Who Has The Best Cosmetic Legislation, Europe or America?

Cosmetic-Legislation

The dudes at the Beauty Brains tweeted a link to an article in the Huffington Post in which the American cosmetic industry was accused of acting in an untrustworthy manner over the issue of reforms to the cosmetic industry.  What is going on?

It has to be said that lobbying by special interest groups has a much higher profile in the states than it does in Europe, although it certainly is a pretty well developed industry this side of the Atlantic, even if it is a bit more discrete.  In the US Washington is a permanent home to pressure groups of various types and they are staffed by people who quite simply and openly make a living from these kinds of shenanigans.  And they often work.  My favourite example was how the dairy industry managed, for a time, to oblige manufacturers of margarine to include the  yellow colouring separately from the margarine itself so that the synthetic product which is white would not be mistaken for the real thing.

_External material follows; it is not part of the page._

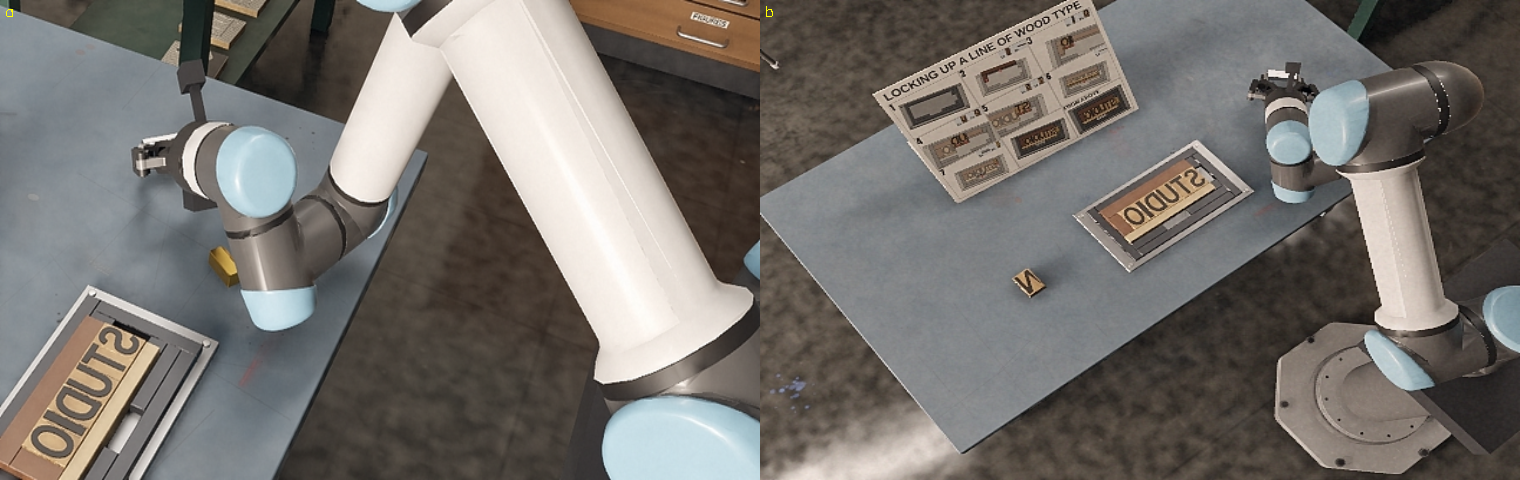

So well funded groups like the Personal Care Products Council which pushes for the industry interest and the Campaign for Safe Cosmetics have to be taken seriously for the influence they can wield.  (The name Campaign for Safe Cosmetics is a bit of a misnomer, but the Campaign to Misinform the Public about Non Existent Risks of Cosmetics would probably not attract many donations.)  These kinds of organisation certainly can’t be trusted as sources of objective information so I can sympathise if the FDA genuinely are getting fed up with being the target of their blandishments.

But legislation is made by humans.  Even if we could somehow find a way of stopping people with a vested interest trying to influence the outcome of the government’s deliberations, the results would still be imperfect.  How do the regimes on either side of the Atlantic actually compare?

Well for a start both of them do the most important thing of making sure that cosmetic products are safe.  They are also pretty consistent with each other.  There are a few details of the regulations that can have an impact, but almost all of the time a cosmetic product that is acceptable in one market will  be okay in the other.  There is no need for Europeans to take their products with them on prolonged trips to the States.  Indeed there is no reason for American consumers to buy European products rather than US ones – which would be the logical thing to do if you listened to the US based scare mongers.

But there are differences that do matter between the two markets.  The European regulations, especially now that they have been revised to be a lot more prescriptive, are a significant burden on small companies.  If you want to start a new cosmetic company you would be much better off in the US.  Americans are famously litigious, so you had better make sure your product is safe and effective if you want to avoid a law suit from a disgruntled customer but meeting the FDA’s regulations is a lot more straight forward.

(I except California here, where Proposition 65 makes the manufacture and sale of cosmetics if anything even more difficult than in Europe.)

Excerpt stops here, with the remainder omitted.